Workers in the UK private sector face the worst rates of annuity in over 20 years, pension experts say.
Workers who are now approaching retirement will be the people who are affected by these poor rates, as the rates currently stand an individual who has accumulated a pension pot of £100,000 over their working life will now receive a yearly pension income of £6,350, whereas earlier in the year that figure was £6,760.
Back in 1990 the amount of money pension holders could expect from the same pot was £15,000.
This drop in annuity rates adds further weight to the argument that UK finances are going from bad to worse. Recently, interest rates were cut to staggering new lows by the Bank of England, and tax increases are expected come the Coalition Government’s Emergency Budget in June.

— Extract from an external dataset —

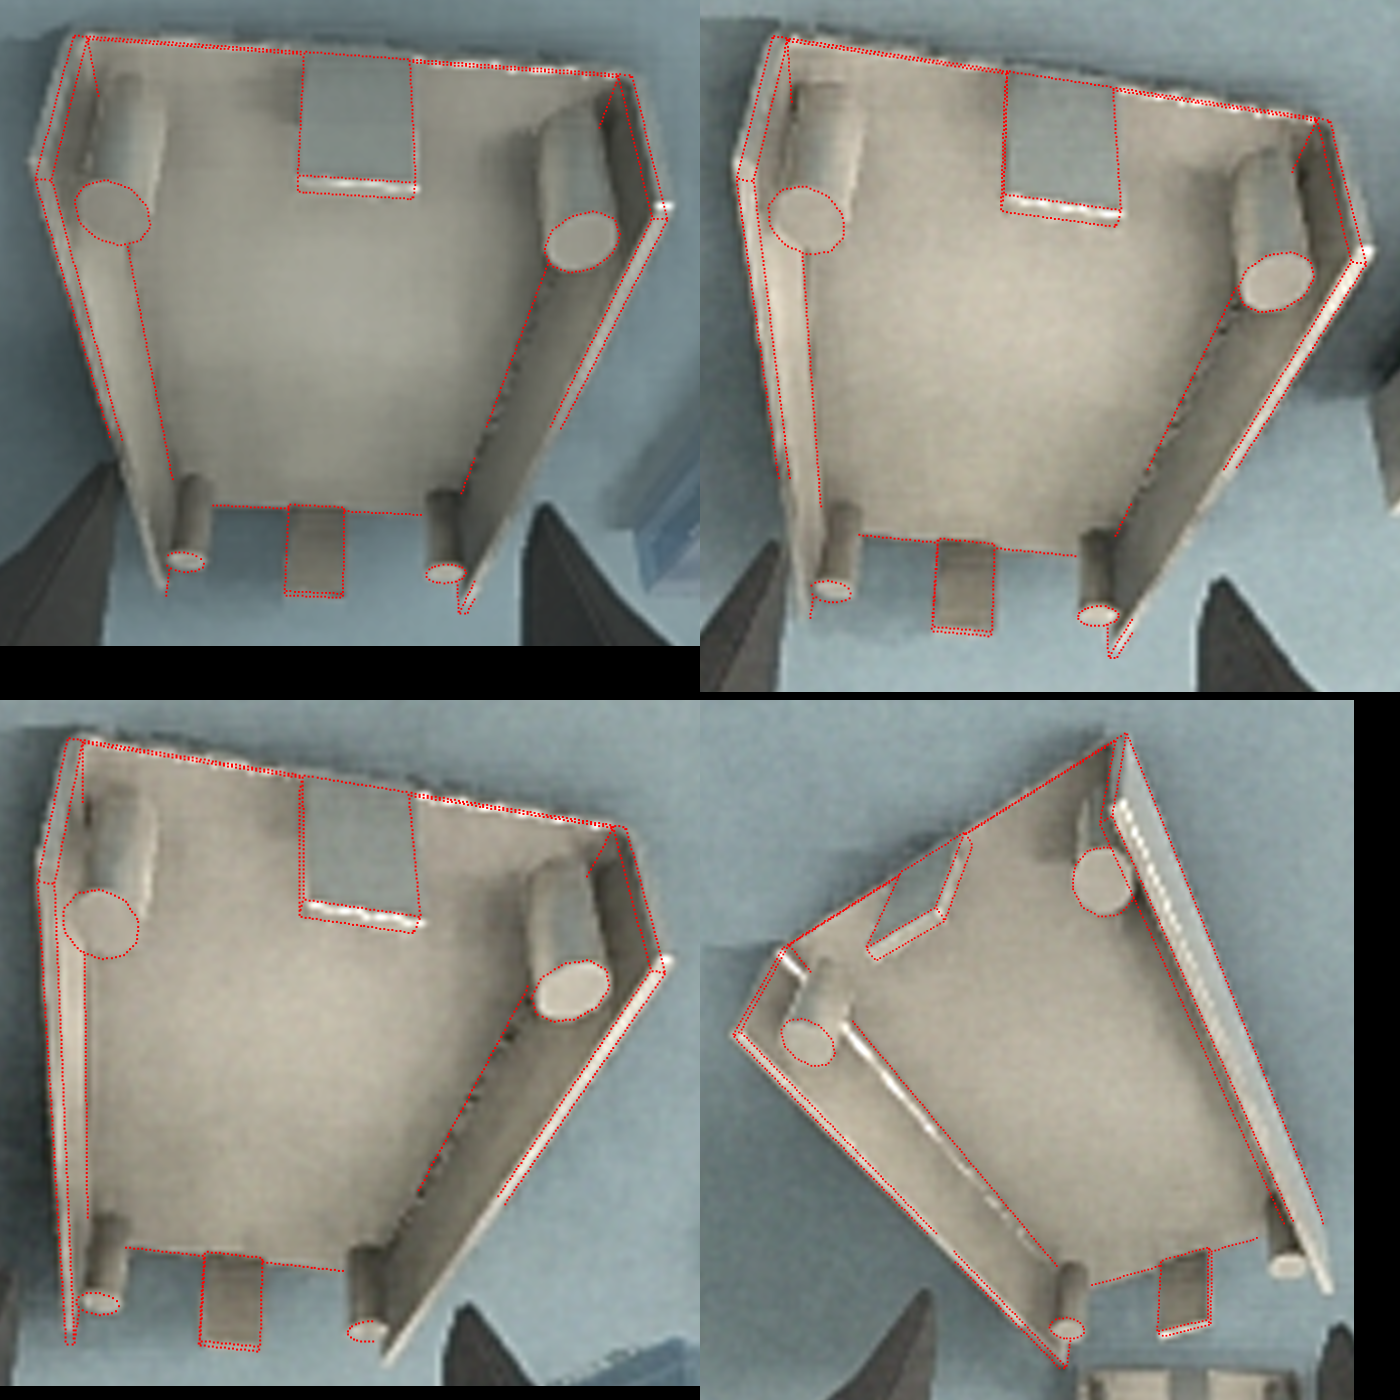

Financial experts fear that we are entering a new dark age for personal finance. Finance adviser Tom McPhail of Hargreaves Lansdowne told The Telegraph: “Anyone approaching retirement now will watch these annuity rates with mounting alarm and despair”, and Ros Altman, former government official- now pensions expert, added: “They were always told to worry about saving enough through their working life, but no one ever warned them that a low annuity rate could wipe out that saving when they came around to retiring. And the problem is that annuity rates are likely to worsen”.
Up to eight million UK pension holders rely on annuity rates, the reason for the falling rates is linked to the general financial woe that is sweeping across Europe. Annuity rates are connected to the returns the Government receives on gilts and bonds, and with returns falling on those, so do the annuity rates.